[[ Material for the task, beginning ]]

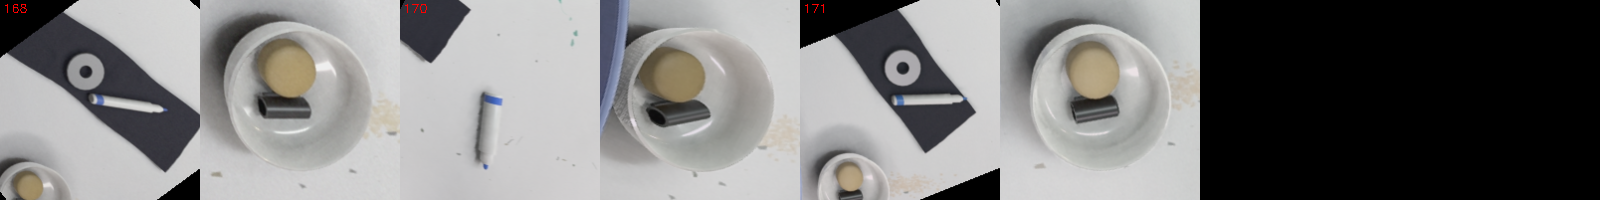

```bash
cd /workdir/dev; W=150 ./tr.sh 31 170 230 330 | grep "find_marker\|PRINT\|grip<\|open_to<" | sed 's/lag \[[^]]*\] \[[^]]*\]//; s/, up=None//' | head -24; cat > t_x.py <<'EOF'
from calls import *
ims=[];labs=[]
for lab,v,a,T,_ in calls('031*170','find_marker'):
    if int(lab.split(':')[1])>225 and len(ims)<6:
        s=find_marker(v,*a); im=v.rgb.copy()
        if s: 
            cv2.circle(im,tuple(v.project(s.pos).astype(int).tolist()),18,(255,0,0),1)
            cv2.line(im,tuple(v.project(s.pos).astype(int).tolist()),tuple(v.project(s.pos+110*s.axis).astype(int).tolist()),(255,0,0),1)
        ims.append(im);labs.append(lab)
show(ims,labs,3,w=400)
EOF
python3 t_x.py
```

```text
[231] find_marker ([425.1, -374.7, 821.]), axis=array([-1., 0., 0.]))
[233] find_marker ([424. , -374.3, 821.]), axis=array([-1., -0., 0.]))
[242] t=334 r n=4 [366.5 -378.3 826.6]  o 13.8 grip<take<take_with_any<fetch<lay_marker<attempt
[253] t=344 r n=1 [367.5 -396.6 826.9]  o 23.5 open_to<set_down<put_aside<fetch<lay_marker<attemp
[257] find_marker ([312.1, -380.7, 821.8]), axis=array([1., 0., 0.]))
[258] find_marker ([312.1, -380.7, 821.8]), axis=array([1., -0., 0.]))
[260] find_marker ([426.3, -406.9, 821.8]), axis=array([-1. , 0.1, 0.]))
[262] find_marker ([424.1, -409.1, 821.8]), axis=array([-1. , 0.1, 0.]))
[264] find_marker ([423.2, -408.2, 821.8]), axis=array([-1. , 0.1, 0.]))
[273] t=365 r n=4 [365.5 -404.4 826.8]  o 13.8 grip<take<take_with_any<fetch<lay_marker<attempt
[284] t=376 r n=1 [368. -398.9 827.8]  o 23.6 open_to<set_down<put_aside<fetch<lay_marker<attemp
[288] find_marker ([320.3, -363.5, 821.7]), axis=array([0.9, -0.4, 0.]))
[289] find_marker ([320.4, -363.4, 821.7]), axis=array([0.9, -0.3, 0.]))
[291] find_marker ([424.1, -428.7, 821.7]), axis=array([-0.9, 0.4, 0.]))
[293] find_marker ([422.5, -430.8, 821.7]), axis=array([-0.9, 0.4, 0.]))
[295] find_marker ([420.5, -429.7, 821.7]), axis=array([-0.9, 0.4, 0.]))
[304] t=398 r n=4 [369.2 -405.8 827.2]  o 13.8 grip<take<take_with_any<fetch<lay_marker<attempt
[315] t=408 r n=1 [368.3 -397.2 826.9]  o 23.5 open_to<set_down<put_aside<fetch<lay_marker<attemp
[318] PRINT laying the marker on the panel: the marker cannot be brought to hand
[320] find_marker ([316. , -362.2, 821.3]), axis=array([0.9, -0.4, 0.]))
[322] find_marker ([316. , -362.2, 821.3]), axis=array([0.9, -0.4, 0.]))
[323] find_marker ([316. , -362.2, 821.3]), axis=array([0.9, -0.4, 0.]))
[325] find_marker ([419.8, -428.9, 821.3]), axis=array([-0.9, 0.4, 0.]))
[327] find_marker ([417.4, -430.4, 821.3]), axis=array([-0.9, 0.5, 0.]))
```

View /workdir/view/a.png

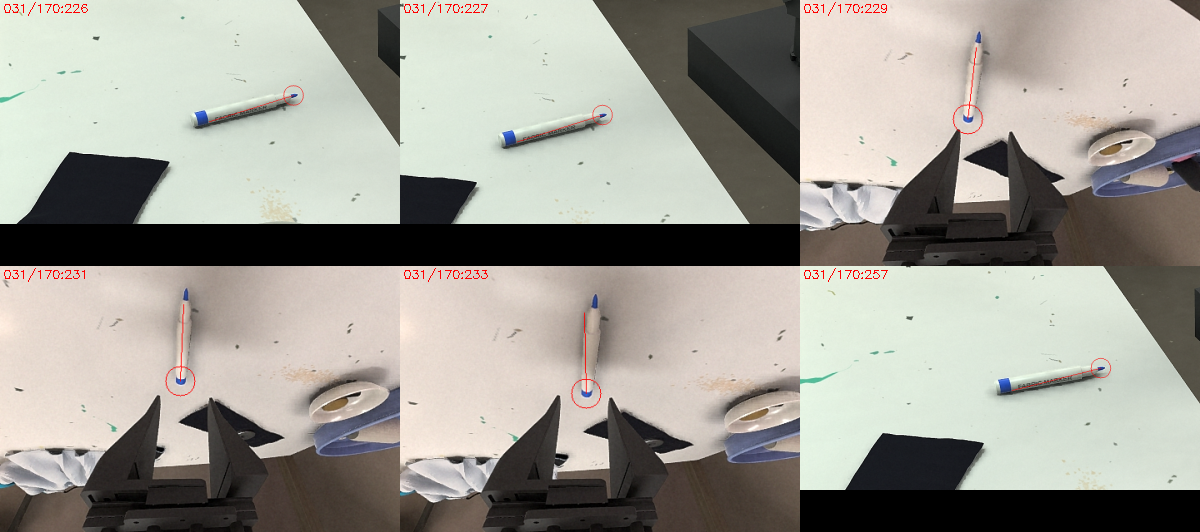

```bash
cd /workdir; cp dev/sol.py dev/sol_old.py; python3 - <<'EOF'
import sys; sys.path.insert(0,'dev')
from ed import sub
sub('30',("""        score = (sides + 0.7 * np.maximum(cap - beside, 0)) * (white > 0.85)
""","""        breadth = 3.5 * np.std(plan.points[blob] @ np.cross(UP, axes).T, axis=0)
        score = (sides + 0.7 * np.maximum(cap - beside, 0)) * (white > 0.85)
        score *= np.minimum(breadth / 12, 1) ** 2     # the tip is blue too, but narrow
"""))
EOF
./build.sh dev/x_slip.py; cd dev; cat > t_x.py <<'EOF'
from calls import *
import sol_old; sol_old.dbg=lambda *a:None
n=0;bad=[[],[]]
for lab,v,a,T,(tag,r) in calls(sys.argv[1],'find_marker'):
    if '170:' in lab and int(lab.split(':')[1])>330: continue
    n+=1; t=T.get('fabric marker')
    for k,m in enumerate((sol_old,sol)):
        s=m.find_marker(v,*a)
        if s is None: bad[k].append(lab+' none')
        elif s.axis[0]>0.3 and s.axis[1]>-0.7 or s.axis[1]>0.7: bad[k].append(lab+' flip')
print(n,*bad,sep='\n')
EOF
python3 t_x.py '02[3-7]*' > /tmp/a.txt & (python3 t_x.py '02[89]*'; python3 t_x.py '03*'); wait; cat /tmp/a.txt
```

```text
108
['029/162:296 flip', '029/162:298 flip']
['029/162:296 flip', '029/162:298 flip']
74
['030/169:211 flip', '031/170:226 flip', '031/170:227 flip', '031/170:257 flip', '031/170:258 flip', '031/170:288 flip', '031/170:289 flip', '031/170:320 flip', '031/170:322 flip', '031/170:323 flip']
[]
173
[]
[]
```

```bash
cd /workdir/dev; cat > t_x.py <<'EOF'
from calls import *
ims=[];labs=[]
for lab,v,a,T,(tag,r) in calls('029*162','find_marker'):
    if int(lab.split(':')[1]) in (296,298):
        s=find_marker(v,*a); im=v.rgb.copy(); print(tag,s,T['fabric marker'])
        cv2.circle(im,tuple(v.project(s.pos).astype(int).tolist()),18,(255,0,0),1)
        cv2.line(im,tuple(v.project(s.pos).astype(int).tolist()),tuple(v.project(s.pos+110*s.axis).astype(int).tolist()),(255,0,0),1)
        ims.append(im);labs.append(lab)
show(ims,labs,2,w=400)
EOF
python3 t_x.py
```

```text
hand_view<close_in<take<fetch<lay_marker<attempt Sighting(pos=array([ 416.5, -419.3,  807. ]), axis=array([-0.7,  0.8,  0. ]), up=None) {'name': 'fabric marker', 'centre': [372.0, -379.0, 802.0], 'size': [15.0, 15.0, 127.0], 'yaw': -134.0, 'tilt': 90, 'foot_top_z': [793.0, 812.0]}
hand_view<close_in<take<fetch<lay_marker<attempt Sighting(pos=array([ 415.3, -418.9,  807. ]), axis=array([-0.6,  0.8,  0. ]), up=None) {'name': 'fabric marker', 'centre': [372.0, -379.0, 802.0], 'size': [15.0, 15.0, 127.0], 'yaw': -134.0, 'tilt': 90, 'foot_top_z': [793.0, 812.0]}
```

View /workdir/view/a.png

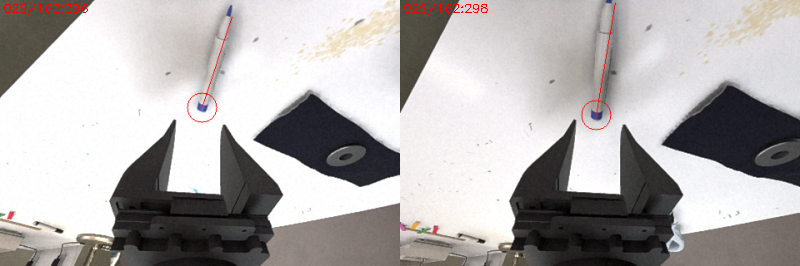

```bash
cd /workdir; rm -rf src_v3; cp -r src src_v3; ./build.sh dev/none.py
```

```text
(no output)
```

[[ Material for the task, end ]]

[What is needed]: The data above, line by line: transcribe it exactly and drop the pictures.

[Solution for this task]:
```bash
cd /workdir/dev; W=150 ./tr.sh 31 170 230 330 | grep "find_marker\|PRINT\|grip<\|open_to<" | sed 's/lag \[[^]]*\] \[[^]]*\]//; s/, up=None//' | head -24; cat > t_x.py <<'EOF'
from calls import *
ims=[];labs=[]
for lab,v,a,T,_ in calls('031*170','find_marker'):
    if int(lab.split(':')[1])>225 and len(ims)<6:
        s=find_marker(v,*a); im=v.rgb.copy()
        if s: 
            cv2.circle(im,tuple(v.project(s.pos).astype(int).tolist()),18,(255,0,0),1)
            cv2.line(im,tuple(v.project(s.pos).astype(int).tolist()),tuple(v.project(s.pos+110*s.axis).astype(int).tolist()),(255,0,0),1)
        ims.append(im);labs.append(lab)
show(ims,labs,3,w=400)
EOF
python3 t_x.py
```

```text
[231] find_marker ([425.1, -374.7, 821.]), axis=array([-1., 0., 0.]))
[233] find_marker ([424. , -374.3, 821.]), axis=array([-1., -0., 0.]))
[242] t=334 r n=4 [366.5 -378.3 826.6]  o 13.8 grip<take<take_with_any<fetch<lay_marker<attempt
[253] t=344 r n=1 [367.5 -396.6 826.9]  o 23.5 open_to<set_down<put_aside<fetch<lay_marker<attemp
[257] find_marker ([312.1, -380.7, 821.8]), axis=array([1., 0., 0.]))
[258] find_marker ([312.1, -380.7, 821.8]), axis=array([1., -0., 0.]))
[260] find_marker ([426.3, -406.9, 821.8]), axis=array([-1. , 0.1, 0.]))
[262] find_marker ([424.1, -409.1, 821.8]), axis=array([-1. , 0.1, 0.]))
[264] find_marker ([423.2, -408.2, 821.8]), axis=array([-1. , 0.1, 0.]))
[273] t=365 r n=4 [365.5 -404.4 826.8]  o 13.8 grip<take<take_with_any<fetch<lay_marker<attempt
[284] t=376 r n=1 [368. -398.9 827.8]  o 23.6 open_to<set_down<put_aside<fetch<lay_marker<attemp
[288] find_marker ([320.3, -363.5, 821.7]), axis=array([0.9, -0.4, 0.]))
[289] find_marker ([320.4, -363.4, 821.7]), axis=array([0.9, -0.3, 0.]))
[291] find_marker ([424.1, -428.7, 821.7]), axis=array([-0.9, 0.4, 0.]))
[293] find_marker ([422.5, -430.8, 821.7]), axis=array([-0.9, 0.4, 0.]))
[295] find_marker ([420.5, -429.7, 821.7]), axis=array([-0.9, 0.4, 0.]))
[304] t=398 r n=4 [369.2 -405.8 827.2]  o 13.8 grip<take<take_with_any<fetch<lay_marker<attempt
[315] t=408 r n=1 [368.3 -397.2 826.9]  o 23.5 open_to<set_down<put_aside<fetch<lay_marker<attemp
[318] PRINT laying the marker on the panel: the marker cannot be brought to hand
[320] find_marker ([316. , -362.2, 821.3]), axis=array([0.9, -0.4, 0.]))
[322] find_marker ([316. , -362.2, 821.3]), axis=array([0.9, -0.4, 0.]))
[323] find_marker ([316. , -362.2, 821.3]), axis=array([0.9, -0.4, 0.]))
[325] find_marker ([419.8, -428.9, 821.3]), axis=array([-0.9, 0.4, 0.]))
[327] find_marker ([417.4, -430.4, 821.3]), axis=array([-0.9, 0.5, 0.]))
```

View /workdir/view/a.png


```bash
cd /workdir; cp dev/sol.py dev/sol_old.py; python3 - <<'EOF'
import sys; sys.path.insert(0,'dev')
from ed import sub
sub('30',("""        score = (sides + 0.7 * np.maximum(cap - beside, 0)) * (white > 0.85)
""","""        breadth = 3.5 * np.std(plan.points[blob] @ np.cross(UP, axes).T, axis=0)
        score = (sides + 0.7 * np.maximum(cap - beside, 0)) * (white > 0.85)
        score *= np.minimum(breadth / 12, 1) ** 2     # the tip is blue too, but narrow
"""))
EOF
./build.sh dev/x_slip.py; cd dev; cat > t_x.py <<'EOF'
from calls import *
import sol_old; sol_old.dbg=lambda *a:None
n=0;bad=[[],[]]
for lab,v,a,T,(tag,r) in calls(sys.argv[1],'find_marker'):
    if '170:' in lab and int(lab.split(':')[1])>330: continue
    n+=1; t=T.get('fabric marker')
    for k,m in enumerate((sol_old,sol)):
        s=m.find_marker(v,*a)
        if s is None: bad[k].append(lab+' none')
        elif s.axis[0]>0.3 and s.axis[1]>-0.7 or s.axis[1]>0.7: bad[k].append(lab+' flip')
print(n,*bad,sep='\n')
EOF
python3 t_x.py '02[3-7]*' > /tmp/a.txt & (python3 t_x.py '02[89]*'; python3 t_x.py '03*'); wait; cat /tmp/a.txt
```

```text
108
['029/162:296 flip', '029/162:298 flip']
['029/162:296 flip', '029/162:298 flip']
74
['030/169:211 flip', '031/170:226 flip', '031/170:227 flip', '031/170:257 flip', '031/170:258 flip', '031/170:288 flip', '031/170:289 flip', '031/170:320 flip', '031/170:322 flip', '031/170:323 flip']
[]
173
[]
[]
```

```bash
cd /workdir/dev; cat > t_x.py <<'EOF'
from calls import *
ims=[];labs=[]
for lab,v,a,T,(tag,r) in calls('029*162','find_marker'):
    if int(lab.split(':')[1]) in (296,298):
        s=find_marker(v,*a); im=v.rgb.copy(); print(tag,s,T['fabric marker'])
        cv2.circle(im,tuple(v.project(s.pos).astype(int).tolist()),18,(255,0,0),1)
        cv2.line(im,tuple(v.project(s.pos).astype(int).tolist()),tuple(v.project(s.pos+110*s.axis).astype(int).tolist()),(255,0,0),1)
        ims.append(im);labs.append(lab)
show(ims,labs,2,w=400)
EOF
python3 t_x.py
```

```text
hand_view<close_in<take<fetch<lay_marker<attempt Sighting(pos=array([ 416.5, -419.3,  807. ]), axis=array([-0.7,  0.8,  0. ]), up=None) {'name': 'fabric marker', 'centre': [372.0, -379.0, 802.0], 'size': [15.0, 15.0, 127.0], 'yaw': -134.0, 'tilt': 90, 'foot_top_z': [793.0, 812.0]}
hand_view<close_in<take<fetch<lay_marker<attempt Sighting(pos=array([ 415.3, -418.9,  807. ]), axis=array([-0.6,  0.8,  0. ]), up=None) {'name': 'fabric marker', 'centre': [372.0, -379.0, 802.0], 'size': [15.0, 15.0, 127.0], 'yaw': -134.0, 'tilt': 90, 'foot_top_z': [793.0, 812.0]}
```

View /workdir/view/a.png


```bash
cd /workdir; rm -rf src_v3; cp -r src src_v3; ./build.sh dev/none.py
```

```text
(no output)
```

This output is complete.